“He’s bigger and messier than I thought he would be,” McCann added. “I like those complications, and I think we especially don’t want to talk about those complications.”
For McCann, the most impressive moment of the encounters came at the end of the third and final meeting, when Foley reached out to shake Kotey’s hand. To McCann’s surprise, Kotey grabbed her hand — a gesture that would be prohibited under some interpretations of Islamic law. When McCann later asked Kotey about the exchange, Kotey replied that Foley was “like a mother to all of us,” thus allowing the contact under a family exemption.
“He held a woman’s hand,” McCann said, “but he recognized her as a mother.”
In the end, Foley’s anger was directed more at his own country than at Kotey. When James Foley was held hostage, he said he was often left in the dark by a government that maintains a strict policy of not talking to terrorists. Foley said he spent years shuttling between agencies, and even threatened with prosecution should his family try to pay his son’s ransom. “I was angry at the way our country treated me, the way they treated Jim’s condition,” he said.
Through his foundation, Foley urged President Obama to reform the United States’ international hostage policy.

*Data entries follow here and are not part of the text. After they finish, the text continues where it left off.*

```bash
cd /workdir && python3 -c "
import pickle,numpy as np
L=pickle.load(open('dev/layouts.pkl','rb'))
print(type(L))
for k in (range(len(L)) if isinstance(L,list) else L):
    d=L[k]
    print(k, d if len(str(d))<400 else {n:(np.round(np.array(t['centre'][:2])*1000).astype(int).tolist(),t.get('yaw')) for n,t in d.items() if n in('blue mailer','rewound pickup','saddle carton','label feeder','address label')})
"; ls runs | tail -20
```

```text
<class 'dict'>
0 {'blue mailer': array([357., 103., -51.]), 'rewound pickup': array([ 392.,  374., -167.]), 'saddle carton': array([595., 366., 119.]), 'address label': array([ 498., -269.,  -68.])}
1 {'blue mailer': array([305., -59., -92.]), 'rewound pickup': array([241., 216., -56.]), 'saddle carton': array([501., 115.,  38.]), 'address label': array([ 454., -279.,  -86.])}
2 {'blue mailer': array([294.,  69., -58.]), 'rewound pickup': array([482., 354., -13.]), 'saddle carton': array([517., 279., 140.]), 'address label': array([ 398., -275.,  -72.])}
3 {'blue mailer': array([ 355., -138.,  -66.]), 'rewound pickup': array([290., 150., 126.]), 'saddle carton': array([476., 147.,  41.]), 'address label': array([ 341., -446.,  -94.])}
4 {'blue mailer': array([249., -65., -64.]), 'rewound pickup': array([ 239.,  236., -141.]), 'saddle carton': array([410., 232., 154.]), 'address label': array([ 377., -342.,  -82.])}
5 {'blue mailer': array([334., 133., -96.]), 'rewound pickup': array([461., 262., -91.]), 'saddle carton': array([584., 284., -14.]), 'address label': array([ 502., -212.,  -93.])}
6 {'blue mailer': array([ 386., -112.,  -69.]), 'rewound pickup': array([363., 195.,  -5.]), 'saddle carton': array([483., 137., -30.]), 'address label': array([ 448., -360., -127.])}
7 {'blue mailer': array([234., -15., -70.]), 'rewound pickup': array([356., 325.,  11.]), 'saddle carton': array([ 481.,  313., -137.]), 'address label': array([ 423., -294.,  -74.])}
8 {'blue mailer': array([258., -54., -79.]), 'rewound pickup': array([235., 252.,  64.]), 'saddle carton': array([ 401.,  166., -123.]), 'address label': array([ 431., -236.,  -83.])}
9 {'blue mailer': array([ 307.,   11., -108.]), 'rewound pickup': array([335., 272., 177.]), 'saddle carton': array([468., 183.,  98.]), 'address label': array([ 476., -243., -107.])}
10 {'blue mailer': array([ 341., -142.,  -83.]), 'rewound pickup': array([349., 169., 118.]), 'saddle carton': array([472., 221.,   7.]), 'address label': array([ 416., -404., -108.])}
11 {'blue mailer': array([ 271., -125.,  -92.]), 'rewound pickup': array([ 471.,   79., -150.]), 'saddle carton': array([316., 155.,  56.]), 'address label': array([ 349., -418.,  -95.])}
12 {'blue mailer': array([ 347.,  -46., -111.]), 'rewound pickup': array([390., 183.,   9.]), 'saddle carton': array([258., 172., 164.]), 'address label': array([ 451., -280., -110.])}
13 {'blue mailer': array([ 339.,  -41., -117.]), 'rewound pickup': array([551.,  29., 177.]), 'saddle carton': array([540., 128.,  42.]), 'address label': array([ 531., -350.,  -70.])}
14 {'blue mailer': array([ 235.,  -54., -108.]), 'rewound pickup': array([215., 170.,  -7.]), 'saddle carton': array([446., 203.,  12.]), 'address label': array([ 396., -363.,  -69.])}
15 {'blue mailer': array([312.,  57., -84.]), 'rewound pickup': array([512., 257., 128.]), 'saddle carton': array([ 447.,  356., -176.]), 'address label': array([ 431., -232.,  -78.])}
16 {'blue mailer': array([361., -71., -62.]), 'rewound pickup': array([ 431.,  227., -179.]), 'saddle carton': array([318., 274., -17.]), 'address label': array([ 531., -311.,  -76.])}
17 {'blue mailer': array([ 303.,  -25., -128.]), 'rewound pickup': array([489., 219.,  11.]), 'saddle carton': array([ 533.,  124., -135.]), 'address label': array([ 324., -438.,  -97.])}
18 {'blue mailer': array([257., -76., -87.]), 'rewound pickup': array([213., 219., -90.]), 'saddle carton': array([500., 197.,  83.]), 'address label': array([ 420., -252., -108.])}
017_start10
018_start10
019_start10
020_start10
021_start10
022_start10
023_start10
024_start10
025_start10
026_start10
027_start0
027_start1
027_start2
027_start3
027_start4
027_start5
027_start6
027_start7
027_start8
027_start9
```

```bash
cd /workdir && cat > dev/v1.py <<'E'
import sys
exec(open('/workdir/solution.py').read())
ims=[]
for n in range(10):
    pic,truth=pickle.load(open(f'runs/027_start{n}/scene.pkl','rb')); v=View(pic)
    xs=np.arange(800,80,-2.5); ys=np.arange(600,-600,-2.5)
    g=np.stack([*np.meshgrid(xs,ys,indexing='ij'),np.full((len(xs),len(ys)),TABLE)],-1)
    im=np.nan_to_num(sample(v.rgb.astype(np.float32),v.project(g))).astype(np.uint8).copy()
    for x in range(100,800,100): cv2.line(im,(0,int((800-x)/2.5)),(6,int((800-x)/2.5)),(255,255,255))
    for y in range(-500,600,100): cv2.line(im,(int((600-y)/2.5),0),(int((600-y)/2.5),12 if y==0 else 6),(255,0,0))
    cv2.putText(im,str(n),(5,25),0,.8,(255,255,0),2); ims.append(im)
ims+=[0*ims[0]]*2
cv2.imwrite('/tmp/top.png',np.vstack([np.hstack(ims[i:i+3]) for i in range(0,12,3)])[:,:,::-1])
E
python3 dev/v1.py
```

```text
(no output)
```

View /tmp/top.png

It was partly at his urging that Obama eventually formed hostage response teams at the FBI and National Security Council, and created the position of a hostage coordinator to support the families. “He’s pure guts,” said broadcast journalist Judy Woodruff, who has interviewed Foley several times. “He was able to look powerful government officials in the face and say, ‘This is what we have to do.'”
More recently, Foley has been among those who have successfully argued for the passage of Levinson’s law through Congress, which further bolstered resources to return the hostages.

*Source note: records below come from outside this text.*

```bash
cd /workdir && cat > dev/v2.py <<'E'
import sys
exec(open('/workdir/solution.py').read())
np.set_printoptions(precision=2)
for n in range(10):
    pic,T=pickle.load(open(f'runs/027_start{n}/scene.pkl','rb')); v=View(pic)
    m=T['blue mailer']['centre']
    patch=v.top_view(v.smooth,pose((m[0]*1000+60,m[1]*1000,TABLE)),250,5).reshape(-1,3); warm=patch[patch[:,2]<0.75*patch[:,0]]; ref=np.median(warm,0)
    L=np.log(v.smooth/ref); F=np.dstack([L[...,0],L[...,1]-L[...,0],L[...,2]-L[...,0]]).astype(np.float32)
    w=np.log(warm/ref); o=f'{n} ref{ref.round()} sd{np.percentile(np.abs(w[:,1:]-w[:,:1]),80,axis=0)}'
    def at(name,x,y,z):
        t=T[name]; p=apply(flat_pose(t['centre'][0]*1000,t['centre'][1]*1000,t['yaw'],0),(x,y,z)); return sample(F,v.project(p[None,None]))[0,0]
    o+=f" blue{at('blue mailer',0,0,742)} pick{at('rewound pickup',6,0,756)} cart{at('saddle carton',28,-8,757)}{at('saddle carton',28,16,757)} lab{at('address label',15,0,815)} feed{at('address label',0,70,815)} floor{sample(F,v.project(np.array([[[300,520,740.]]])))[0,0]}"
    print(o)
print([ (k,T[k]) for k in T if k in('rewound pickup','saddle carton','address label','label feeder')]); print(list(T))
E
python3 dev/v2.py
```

“What we refer to as the hostage recovery enterprise probably wouldn’t exist without Diane Foley,” said Roger Carstens, the president’s special envoy at the State Department for hostage matters. Carstens believes even the Biden administration’s negotiation process in the release is secure last year of six Americans wrongfully imprisoned in Venezuela can be directly traced to his advocacy. “He created the machinery that makes it possible to bring people like them home,” he said.